I would urge every person of faith (in this room) to take personal responsibility to move religion back to where it should be, on the side of right, and on the side of the rights of people.

There are many inspiring stories around the world. In Philadelphia, where I’m now on sabbatical, I visited the leading human rights group that stands in defence of Muslims in in the US, the Council on American Islamic Relations.

CAIR in Philadelphia is headed by a white Jewish American, its legal officer is an African-American Christian, and a Muslim is its education officer (main photo). So its three full time employees are a white Jew, a black Christian, and a Muslim immigrant. And they are fighting for Muslims’ human rights. This is what religion is capable of. It is capable of coming together in interfaith struggles to pursue social justice.”Singapore’s Public Intellectual George Cherian

An extract from the Q&A after my talk at the IPS Diversities conference.

Q: To what extent do you think a civic impulse is workable only insofar that we have don’t have religious groups that are seeking to expand?

A: We can tell how open this IPS dialogue is, when we can actually talk about religion, which is a third rail in many societies.

I still think that, despite the worrying rise in aggressively exclusive religious groups around the world that have also inspired groups in Singapore, politically it is not as serious a problem here as it is elsewhere. I study intolerance and hate around the world, so relative to the stuff that is going on in other parts of the world, we are in pretty good shape.

And I’m convinced that one reason why is that no matter how worrying some of these trends are within any one faith group — or more accurately within sub-groups within major religions — there’s a limit to how much damage will be caused as long as those force are not aligned with party political forces. That’s when it becomes very potent elsewhere, when it becomes in the interest of a political party to court and partner with some of these exclusive and intolerant religious movements. And that makes sense in countries with a dominant religion, whether it’s India or Indonesia or Myanmar or the US or most of Europe.

It simply does not make sense in Singapore. A political party could try it, but it would not succeed, because even if you court the 40% Buddhist population out there, you’re going to alienate the 60% that make up everyone else. The same applies to other religions. And that does give us some assurance that there is a limit to how much religious divides can translate into electoral advantage.

Of course politics is more than elections. So religious forces can influence how debates are handled. And yes, in that sense we are in a worrying phase globally as well as in Singapore. For whatever mix of reasons, which sociologists of religion will be better equipped to explain, the centre of gravity in many of the world’s religions is at the more intolerant and exclusive ends of the spectrum.
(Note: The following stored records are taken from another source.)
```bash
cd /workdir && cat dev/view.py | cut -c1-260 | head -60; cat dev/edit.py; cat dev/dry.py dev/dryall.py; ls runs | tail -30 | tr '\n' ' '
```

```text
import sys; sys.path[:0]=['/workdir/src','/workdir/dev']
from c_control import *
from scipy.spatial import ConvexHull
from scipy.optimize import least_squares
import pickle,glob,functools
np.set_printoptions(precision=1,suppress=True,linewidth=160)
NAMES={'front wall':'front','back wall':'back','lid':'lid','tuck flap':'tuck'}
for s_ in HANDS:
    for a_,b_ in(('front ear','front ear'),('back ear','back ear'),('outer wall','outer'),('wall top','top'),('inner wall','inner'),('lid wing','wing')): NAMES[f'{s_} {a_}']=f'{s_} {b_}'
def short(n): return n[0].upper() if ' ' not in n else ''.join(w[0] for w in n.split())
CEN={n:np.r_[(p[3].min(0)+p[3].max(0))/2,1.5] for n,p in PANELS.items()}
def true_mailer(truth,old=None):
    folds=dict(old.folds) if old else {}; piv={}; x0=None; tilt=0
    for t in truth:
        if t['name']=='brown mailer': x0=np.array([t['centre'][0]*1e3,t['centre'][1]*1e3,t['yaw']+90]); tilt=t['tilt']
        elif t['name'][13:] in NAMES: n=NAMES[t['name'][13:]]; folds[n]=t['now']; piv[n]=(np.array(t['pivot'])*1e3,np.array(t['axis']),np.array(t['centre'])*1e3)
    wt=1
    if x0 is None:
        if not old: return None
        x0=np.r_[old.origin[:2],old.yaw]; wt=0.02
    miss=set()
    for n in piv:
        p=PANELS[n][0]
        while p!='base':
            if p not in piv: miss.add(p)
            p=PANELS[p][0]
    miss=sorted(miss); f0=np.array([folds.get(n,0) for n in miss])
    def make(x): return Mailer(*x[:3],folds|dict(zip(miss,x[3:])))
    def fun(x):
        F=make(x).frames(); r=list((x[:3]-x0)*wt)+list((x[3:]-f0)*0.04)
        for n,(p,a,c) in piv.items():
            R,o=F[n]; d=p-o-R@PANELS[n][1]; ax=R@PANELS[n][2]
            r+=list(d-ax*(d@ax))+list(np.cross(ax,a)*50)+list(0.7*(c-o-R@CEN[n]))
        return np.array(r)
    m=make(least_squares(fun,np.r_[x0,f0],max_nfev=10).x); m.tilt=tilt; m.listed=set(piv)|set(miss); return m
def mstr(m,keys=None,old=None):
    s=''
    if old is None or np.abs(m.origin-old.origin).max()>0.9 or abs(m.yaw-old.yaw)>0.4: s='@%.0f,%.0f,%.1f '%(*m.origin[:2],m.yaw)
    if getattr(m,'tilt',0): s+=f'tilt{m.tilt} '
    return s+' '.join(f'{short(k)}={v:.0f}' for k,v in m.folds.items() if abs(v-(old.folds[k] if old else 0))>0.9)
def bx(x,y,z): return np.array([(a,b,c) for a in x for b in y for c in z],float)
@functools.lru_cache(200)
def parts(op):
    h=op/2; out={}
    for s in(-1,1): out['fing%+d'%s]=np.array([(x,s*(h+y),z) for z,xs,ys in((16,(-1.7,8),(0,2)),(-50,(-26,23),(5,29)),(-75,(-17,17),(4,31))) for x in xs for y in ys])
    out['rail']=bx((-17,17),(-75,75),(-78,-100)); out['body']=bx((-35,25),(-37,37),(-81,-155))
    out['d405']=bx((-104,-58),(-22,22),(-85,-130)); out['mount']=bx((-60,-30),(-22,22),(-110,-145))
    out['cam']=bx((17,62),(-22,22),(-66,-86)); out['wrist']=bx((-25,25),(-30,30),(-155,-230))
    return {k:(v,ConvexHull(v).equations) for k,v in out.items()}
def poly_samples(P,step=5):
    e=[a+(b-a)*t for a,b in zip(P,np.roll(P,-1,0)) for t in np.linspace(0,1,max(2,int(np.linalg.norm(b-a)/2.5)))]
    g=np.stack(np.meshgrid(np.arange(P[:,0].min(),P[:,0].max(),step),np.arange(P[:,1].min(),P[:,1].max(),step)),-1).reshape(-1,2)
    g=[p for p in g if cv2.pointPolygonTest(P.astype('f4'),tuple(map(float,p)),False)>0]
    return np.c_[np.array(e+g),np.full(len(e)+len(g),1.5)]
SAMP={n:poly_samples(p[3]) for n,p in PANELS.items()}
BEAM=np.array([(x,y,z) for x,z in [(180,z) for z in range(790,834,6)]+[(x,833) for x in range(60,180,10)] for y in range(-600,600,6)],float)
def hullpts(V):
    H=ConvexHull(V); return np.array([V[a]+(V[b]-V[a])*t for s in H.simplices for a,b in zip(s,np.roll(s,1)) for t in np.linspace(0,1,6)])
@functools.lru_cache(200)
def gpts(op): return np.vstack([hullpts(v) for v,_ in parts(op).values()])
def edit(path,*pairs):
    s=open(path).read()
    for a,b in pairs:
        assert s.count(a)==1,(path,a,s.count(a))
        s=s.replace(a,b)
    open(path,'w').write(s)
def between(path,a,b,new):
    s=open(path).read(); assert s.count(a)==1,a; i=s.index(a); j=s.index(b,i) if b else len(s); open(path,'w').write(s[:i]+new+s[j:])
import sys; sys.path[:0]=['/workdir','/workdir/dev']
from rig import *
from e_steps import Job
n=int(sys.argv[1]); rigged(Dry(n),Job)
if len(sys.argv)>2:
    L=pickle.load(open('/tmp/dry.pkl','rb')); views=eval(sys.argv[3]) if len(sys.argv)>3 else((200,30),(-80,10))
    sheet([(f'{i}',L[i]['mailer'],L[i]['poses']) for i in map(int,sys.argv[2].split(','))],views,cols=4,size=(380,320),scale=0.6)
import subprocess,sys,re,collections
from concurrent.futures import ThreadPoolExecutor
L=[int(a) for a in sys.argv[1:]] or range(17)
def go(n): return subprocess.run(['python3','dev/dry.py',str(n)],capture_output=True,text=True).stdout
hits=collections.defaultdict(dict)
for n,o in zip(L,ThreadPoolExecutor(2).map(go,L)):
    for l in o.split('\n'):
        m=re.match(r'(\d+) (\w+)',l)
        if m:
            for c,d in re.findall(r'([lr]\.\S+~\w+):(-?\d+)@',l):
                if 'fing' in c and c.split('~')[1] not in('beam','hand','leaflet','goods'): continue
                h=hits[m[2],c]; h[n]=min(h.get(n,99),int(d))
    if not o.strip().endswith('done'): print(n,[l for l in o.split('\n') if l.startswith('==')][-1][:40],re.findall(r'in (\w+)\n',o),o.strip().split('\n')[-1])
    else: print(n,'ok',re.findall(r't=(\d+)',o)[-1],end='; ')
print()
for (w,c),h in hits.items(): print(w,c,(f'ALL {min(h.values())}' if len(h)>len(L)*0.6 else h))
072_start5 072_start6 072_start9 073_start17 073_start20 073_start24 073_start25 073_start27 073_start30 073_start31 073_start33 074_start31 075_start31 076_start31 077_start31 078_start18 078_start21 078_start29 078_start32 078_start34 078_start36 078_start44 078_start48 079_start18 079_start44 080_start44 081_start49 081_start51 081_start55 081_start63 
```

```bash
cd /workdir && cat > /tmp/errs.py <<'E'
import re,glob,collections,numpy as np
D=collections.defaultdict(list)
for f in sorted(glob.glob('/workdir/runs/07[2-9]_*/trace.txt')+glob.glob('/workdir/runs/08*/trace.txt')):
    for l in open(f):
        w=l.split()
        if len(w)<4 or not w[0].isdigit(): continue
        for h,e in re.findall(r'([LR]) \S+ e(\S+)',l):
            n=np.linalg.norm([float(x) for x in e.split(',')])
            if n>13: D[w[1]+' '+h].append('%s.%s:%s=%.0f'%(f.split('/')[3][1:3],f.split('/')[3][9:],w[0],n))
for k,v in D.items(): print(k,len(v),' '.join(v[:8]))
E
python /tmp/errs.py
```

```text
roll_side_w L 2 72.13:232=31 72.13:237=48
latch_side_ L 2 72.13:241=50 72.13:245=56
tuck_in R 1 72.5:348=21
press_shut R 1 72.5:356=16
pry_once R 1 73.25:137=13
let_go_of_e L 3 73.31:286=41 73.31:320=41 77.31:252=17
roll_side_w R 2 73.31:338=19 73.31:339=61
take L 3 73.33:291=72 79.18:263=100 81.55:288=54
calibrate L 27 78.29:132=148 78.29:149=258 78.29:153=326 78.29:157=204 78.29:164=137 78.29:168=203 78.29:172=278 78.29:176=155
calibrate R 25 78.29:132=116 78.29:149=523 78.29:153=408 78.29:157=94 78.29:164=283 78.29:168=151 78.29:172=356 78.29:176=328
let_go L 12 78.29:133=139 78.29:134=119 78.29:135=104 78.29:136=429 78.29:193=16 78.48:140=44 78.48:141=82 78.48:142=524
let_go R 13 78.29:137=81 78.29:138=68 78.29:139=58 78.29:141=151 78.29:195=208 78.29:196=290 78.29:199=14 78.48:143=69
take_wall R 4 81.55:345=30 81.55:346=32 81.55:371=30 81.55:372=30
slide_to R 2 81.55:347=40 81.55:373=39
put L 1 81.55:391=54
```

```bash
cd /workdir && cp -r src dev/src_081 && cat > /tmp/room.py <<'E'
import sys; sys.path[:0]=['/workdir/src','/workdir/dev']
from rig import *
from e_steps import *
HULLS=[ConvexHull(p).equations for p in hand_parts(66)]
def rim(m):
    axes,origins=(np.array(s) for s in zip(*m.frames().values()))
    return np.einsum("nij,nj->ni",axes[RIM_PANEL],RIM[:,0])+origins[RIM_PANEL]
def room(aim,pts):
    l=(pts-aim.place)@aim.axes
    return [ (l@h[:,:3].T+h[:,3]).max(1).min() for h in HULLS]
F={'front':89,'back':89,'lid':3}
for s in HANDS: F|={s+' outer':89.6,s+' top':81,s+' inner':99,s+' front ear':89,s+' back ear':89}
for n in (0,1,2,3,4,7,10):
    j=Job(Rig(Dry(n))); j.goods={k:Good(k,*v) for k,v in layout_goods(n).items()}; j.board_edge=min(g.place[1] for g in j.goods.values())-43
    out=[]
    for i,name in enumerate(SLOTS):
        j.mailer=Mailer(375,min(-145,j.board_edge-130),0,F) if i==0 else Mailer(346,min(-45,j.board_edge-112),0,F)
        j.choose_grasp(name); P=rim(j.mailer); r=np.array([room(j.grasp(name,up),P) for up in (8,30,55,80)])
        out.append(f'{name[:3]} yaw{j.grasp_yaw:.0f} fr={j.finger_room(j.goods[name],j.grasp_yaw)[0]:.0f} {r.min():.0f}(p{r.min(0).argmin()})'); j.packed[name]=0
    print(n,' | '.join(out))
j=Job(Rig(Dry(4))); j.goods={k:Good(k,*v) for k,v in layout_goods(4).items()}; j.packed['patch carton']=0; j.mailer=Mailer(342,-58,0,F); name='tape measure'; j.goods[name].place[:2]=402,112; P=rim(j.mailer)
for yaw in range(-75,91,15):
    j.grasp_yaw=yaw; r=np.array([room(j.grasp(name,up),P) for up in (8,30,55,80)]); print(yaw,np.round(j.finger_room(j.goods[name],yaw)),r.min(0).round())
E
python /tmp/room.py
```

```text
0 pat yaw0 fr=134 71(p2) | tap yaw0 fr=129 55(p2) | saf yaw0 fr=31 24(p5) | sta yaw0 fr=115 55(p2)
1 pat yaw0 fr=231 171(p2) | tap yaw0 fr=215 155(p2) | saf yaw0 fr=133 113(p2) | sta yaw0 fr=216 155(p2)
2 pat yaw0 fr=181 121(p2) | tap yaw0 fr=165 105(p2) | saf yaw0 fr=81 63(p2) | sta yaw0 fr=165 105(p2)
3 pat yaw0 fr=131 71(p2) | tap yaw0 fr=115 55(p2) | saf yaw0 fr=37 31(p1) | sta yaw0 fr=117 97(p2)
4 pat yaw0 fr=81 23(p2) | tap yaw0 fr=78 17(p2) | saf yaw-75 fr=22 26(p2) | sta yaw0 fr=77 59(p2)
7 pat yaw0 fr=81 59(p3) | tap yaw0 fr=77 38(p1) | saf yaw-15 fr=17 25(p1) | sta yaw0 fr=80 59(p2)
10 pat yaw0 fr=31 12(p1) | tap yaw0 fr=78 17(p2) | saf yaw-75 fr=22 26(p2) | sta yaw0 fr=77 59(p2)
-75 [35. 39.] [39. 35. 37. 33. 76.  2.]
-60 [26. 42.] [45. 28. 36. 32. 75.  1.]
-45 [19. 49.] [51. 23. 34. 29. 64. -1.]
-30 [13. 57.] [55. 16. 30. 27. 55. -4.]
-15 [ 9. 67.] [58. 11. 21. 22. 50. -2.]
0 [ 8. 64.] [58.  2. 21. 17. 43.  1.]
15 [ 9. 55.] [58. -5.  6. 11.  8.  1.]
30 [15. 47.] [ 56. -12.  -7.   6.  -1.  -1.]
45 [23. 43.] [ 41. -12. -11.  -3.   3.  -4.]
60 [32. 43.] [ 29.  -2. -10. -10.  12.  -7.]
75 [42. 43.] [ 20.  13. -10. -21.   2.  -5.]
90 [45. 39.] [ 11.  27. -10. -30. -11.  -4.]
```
It’s important to realise that this wasn’t always the case. I’m convinced this moment will pass. It is up to us collectively to make sure this moment passes. It is especially up to those who are the most devout in your respective communities to make sure this moment passes.

It was not too long ago that religious groups were at the forefront of progressive change around the world. Think of the major successes in human rights and democracy over the last 200 years. Most of them were fronted by religious organisations. The Quakers in Britain helped to get rid of slavery. Think of the church’s role in the Philippines’ People Power movement or the American civil rights movement. Think of religion’s role in Indian nationalism, which we benefited from as well. So there is a strong history of religion being on the side of tolerance and expanding human rights.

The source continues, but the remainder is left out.